Porto Alegre attire désormais de nombreux hommes politiques…

C’est vrai. Il y a quatre ans, on se poussait encore pour participer au sommet économique de Davos. Aujourd’hui, on se bouscule au portillon du forum social. Et Davos est devenu, comme le titrait récemment le quotidien Le Monde, « le forum des mal-aimés ». Très symbolique…

Le « mouvement des mouvements » paraît toujours aussi dispersé. Qu’est-ce qui le fédère ?

Des valeurs essentielles, comme la justice sociale, le respect de l’environnement, l’égalité entre hommes et femmes… Le dénominateur commun est très large et peut paraître flou. Le caractère hétérogène de ce vaste mouvement, qui en constitue à la fois la force, l’originalité et la fragilité, est au coeur du débat.

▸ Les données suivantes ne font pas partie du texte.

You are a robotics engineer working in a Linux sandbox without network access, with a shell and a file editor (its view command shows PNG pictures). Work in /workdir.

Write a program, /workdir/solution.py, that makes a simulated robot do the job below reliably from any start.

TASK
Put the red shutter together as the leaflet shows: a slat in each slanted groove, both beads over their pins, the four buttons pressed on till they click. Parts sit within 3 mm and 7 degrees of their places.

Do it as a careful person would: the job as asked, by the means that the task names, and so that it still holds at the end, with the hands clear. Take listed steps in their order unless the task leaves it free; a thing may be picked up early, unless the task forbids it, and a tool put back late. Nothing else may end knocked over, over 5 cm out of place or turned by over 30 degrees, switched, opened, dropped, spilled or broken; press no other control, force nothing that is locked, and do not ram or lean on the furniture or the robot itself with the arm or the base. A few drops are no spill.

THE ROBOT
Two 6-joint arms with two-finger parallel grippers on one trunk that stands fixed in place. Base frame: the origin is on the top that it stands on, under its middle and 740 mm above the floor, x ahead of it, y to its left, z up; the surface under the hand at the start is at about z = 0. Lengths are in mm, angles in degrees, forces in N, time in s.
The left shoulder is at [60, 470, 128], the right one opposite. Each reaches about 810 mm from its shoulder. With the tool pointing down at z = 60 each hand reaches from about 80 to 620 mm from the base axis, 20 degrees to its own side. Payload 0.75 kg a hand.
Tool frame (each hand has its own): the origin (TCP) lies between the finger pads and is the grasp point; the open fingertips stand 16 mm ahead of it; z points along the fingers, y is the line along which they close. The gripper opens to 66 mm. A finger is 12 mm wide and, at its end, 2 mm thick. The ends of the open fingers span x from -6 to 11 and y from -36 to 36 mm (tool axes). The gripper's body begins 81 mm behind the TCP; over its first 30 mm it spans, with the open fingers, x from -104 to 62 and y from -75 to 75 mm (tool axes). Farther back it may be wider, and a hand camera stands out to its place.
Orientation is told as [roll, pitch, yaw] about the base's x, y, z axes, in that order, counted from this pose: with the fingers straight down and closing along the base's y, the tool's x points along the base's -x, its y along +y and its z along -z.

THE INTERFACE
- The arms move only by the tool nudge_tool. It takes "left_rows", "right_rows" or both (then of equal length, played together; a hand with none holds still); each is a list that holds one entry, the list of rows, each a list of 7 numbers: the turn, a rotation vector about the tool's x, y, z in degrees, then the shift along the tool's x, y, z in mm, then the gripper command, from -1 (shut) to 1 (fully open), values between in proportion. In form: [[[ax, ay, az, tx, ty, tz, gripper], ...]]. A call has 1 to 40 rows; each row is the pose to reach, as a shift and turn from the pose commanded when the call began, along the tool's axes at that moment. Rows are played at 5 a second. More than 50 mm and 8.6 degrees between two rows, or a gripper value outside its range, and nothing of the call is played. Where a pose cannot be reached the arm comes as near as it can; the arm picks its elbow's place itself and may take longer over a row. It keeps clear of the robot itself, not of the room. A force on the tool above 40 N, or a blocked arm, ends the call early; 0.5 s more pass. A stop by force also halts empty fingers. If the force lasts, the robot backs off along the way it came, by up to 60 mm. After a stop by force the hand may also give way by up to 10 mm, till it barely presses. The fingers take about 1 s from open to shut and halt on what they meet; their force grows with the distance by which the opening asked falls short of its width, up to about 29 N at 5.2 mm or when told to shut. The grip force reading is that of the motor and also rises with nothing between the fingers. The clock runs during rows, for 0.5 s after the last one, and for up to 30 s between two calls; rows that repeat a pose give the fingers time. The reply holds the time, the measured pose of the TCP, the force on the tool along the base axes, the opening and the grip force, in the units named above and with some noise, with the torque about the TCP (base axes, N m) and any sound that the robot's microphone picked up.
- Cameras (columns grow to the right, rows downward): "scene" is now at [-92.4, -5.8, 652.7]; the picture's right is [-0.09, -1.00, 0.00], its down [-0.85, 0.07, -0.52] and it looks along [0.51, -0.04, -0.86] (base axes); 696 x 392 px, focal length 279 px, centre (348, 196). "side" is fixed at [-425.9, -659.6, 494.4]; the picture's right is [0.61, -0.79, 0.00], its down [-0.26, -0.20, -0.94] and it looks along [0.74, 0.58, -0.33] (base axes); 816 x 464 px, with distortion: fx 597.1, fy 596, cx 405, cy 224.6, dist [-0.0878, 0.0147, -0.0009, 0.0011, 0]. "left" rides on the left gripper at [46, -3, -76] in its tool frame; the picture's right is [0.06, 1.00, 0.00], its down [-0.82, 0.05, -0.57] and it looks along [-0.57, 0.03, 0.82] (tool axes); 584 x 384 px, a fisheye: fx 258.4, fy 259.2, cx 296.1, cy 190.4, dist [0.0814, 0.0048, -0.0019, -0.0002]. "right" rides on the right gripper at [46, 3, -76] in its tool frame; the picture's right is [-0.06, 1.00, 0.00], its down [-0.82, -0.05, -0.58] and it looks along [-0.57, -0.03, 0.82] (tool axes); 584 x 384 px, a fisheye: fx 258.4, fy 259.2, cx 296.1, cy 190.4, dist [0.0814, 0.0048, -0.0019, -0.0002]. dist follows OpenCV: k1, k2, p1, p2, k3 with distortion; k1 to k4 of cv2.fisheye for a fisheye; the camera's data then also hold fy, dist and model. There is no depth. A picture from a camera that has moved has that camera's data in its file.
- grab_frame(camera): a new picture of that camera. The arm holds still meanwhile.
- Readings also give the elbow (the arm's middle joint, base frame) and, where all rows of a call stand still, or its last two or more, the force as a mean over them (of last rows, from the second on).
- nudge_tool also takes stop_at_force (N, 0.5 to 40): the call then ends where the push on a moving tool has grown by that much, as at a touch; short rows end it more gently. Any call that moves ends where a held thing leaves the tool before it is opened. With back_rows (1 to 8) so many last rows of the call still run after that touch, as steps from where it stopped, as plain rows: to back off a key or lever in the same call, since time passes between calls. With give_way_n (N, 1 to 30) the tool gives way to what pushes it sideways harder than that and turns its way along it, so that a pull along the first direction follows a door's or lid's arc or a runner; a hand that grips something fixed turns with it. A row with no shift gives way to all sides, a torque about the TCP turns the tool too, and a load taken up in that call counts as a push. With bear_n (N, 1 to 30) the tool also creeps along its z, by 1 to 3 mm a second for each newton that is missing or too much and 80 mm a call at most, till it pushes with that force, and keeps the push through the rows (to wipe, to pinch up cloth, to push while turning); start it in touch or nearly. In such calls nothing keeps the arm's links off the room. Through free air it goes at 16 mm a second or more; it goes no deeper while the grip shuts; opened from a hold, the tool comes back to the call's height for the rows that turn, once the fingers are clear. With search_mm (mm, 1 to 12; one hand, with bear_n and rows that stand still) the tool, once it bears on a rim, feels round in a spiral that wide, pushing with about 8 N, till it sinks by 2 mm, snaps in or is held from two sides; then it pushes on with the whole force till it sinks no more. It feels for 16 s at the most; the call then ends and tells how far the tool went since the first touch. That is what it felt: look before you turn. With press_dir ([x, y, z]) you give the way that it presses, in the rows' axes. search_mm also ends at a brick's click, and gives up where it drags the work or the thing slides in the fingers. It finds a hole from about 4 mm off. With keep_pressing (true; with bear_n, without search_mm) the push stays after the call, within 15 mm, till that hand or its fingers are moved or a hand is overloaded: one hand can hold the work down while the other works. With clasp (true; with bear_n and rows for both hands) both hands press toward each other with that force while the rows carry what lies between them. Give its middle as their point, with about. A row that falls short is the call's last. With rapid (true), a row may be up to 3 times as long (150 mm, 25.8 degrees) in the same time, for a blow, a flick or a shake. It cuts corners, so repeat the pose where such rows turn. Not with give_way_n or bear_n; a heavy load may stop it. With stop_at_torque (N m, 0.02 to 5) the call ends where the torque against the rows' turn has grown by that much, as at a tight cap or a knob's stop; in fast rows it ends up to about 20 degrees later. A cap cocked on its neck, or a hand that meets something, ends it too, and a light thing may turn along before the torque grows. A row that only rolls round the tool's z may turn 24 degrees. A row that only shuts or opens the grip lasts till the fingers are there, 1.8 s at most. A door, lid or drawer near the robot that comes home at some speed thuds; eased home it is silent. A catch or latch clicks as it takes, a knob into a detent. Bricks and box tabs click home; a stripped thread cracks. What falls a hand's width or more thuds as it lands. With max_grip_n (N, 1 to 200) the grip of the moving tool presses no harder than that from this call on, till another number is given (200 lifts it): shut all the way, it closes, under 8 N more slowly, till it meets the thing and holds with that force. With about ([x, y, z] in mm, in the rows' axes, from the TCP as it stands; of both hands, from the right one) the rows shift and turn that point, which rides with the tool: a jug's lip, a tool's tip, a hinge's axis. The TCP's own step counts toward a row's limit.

Les altermondialistes ne devront-il pas « atterrir », un jour, sur le terrain politique?

Probablement. Certains le souhaitent vivement et plaident pour une institutionnalisation du mouvement, la considérant comme une condition d’efficacité. D’autres redoutent toute définition et prédisent la fin de cette adhésion de masse hétéroclite en cas d’ancrage politique. Ils préfèrent continuer à vivre comme dans une auberge espagnole, en pariant sur une réinvention de la politique. Il faut dire que beaucoup de jeunes sont entrés dans ce mouvement par défiance vis-à-vis du monde politique traditionnel.

La division du « mouvement » n’est-elle pas inéluctable?

Il y a des risques évidents de scission. Et pas seulement sur l’avenir politique de l’altermondialisme, mais aussi sur sa représentation, son leadership qui n’existe pas aujourd’hui. Mais la division est encore suffisamment crainte que pour ne pas se déclencher. La force du mouvement tient toujours à son union.

Si l’on devait faire un bilan: dans quel sens a évolué l’altermondialisme, ces derniers mois?

Pour le moment, le mouvement cherche encore à essaimer. Cette année, des forums sociaux ont été organisés à l’échelle continentale, en Inde, pour l’Asie, et en Ethiopie, pour l’Afrique. Des forums nationaux ont aussi vu le jour, notamment en Belgique. Et même des forums locaux, comme, bientôt, à Charleroi. Cette décentralisation permet de rallier les couches plus populaires, avec leurs luttes sociales et culturelles.

Le terme « altermondialiste » a encore du mal à s’imposer. Est-ce gênant?

Oui. Au Mexique, on parle même de « globalicofobicos »: ceux qui ont peur de la mondialisation. Or les altermondialistes ne sont ni « anti » ni angoissés. Ils ne sont pas non plus autarciques, nostalgiques ou repliés sur des identités homogènes. Ils veulent participer à la mondialisation via de vrais échanges. Cela dit, au-delà des termes qui persistent malgré eux, l’opinion publique semble de plus en plus favorable aux questions posées par les altermondialistes. Et, selon un sondage réalisé dans 47 pays par les organisateurs de Davos, les dirigeants d’entreprises perdent massivement la confiance du public, contrairement aux dirigeants d’ONG qui sont les seuls crédibles aux yeux d’une majorité (56%) des citoyens. C’est significatif.

Entretien: Thierry Denoël

A lire: Mondialisation des résistances, l’état des luttes en 2002, par Samir Amin et François Houtart, éditions L’Harmattan. Cet ouvrage collectif dresse un panorama intéressant de l’altermondialisme.